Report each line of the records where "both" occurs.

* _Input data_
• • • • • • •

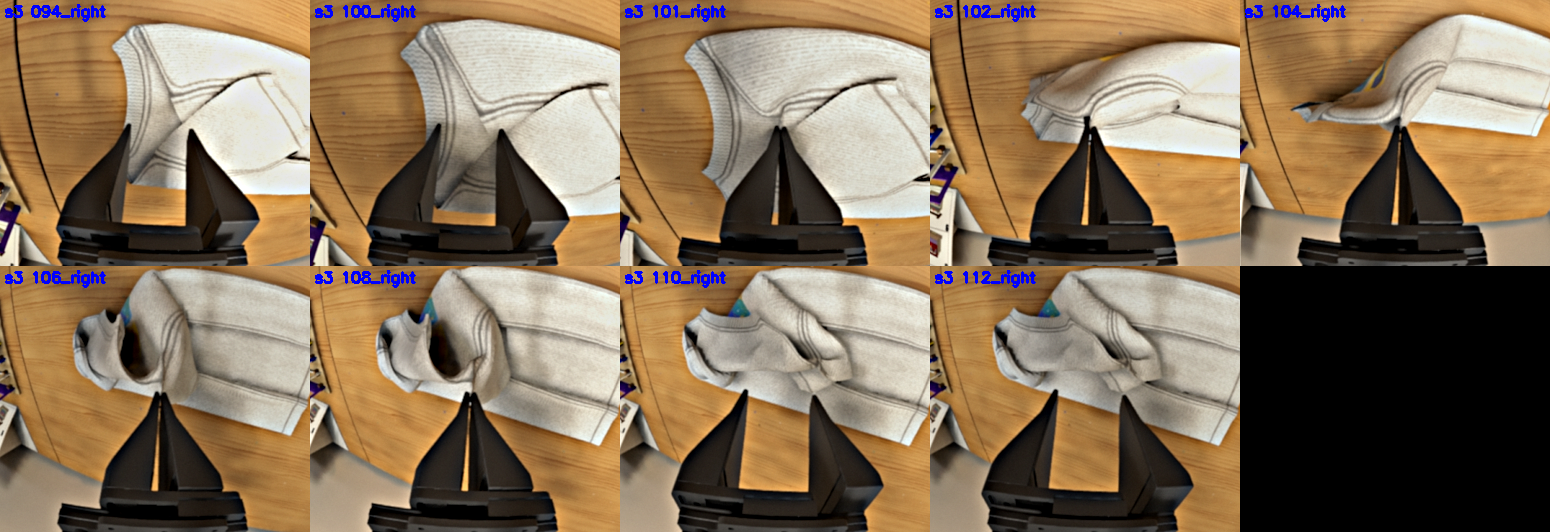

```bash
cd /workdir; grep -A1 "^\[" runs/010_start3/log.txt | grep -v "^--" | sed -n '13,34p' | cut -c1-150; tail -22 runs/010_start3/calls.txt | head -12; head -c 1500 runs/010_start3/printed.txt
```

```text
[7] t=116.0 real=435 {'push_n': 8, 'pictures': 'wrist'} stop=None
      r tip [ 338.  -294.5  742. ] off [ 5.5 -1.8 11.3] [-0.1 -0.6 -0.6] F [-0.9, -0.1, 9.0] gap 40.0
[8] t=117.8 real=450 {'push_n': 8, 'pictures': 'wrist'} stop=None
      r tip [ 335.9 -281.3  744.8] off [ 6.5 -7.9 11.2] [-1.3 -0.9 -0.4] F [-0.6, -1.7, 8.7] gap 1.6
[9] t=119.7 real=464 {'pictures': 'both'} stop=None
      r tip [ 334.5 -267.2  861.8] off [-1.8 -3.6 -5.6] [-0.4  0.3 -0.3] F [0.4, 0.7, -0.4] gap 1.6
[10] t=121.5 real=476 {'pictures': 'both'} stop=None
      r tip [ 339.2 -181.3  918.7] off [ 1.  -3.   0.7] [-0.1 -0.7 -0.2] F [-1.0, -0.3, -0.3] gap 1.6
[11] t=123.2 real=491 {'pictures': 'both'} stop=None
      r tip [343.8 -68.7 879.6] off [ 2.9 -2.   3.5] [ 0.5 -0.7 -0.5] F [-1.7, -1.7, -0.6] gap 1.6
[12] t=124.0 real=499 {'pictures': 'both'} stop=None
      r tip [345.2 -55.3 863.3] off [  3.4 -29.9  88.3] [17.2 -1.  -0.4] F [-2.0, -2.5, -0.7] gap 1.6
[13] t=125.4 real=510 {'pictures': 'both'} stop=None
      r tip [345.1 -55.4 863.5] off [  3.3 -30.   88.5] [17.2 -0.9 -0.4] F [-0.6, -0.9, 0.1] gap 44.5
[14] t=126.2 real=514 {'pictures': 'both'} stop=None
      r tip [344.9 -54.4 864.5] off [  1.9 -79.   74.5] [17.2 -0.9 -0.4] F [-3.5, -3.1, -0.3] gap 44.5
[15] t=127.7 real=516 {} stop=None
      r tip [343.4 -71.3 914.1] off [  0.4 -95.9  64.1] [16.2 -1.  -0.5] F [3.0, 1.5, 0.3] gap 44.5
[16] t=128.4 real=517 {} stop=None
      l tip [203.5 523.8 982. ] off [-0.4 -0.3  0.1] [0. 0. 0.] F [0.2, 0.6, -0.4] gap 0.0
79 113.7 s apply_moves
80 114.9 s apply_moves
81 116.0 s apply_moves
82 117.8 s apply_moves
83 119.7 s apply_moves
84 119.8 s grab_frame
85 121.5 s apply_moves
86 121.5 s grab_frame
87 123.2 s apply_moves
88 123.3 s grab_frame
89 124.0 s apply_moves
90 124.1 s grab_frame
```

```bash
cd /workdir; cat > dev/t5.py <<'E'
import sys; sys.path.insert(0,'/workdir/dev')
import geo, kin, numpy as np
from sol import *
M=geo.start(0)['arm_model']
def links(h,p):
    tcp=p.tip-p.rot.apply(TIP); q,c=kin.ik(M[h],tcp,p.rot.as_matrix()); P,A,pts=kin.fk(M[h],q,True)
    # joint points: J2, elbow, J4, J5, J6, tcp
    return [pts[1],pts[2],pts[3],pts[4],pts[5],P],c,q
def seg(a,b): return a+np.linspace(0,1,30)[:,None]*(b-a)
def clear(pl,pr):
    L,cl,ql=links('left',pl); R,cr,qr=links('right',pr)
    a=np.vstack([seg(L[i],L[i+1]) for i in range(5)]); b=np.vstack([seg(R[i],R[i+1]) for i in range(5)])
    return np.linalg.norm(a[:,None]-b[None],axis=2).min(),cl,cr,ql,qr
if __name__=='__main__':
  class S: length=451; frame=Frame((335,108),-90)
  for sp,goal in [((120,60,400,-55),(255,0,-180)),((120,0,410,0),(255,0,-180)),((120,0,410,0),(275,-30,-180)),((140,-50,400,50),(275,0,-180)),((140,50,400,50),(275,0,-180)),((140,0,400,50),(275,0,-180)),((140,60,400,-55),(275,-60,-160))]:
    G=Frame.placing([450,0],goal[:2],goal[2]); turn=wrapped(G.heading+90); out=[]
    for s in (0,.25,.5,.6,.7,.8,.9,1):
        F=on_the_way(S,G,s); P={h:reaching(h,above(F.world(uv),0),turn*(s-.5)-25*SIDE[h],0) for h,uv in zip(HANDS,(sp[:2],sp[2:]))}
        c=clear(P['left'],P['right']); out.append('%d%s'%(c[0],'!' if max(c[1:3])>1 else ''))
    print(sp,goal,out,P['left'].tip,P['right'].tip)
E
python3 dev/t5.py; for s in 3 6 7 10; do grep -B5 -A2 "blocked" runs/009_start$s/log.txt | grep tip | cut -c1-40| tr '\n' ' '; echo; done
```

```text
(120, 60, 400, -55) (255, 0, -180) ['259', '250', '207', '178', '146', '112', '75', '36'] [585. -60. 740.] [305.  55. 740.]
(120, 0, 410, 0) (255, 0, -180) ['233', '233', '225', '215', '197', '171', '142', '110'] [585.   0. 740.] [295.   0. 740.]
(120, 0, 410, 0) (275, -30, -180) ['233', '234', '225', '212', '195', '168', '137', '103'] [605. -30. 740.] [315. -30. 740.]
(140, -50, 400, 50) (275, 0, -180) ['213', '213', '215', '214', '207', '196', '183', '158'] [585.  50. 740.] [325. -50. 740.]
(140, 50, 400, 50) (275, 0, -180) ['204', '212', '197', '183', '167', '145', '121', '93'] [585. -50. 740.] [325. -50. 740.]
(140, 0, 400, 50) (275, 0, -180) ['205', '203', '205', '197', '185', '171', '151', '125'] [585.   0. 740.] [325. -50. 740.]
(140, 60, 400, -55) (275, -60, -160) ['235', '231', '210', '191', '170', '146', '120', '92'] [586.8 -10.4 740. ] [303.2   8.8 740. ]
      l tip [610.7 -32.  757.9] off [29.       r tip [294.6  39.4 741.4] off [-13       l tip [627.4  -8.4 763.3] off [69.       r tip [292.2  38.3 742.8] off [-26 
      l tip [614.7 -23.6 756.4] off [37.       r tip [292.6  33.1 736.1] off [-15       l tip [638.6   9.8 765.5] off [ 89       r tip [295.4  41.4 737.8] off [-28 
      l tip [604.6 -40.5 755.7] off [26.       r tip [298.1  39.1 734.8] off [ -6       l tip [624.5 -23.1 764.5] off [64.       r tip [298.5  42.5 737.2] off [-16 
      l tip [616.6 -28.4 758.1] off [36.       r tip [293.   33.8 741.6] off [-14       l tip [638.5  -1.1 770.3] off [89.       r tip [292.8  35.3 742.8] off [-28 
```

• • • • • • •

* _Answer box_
[9] t=119.7 real=464 {'pictures': 'both'} stop=None
[10] t=121.5 real=476 {'pictures': 'both'} stop=None
[11] t=123.2 real=491 {'pictures': 'both'} stop=None
[12] t=124.0 real=499 {'pictures': 'both'} stop=None
[13] t=125.4 real=510 {'pictures': 'both'} stop=None
[14] t=126.2 real=514 {'pictures': 'both'} stop=None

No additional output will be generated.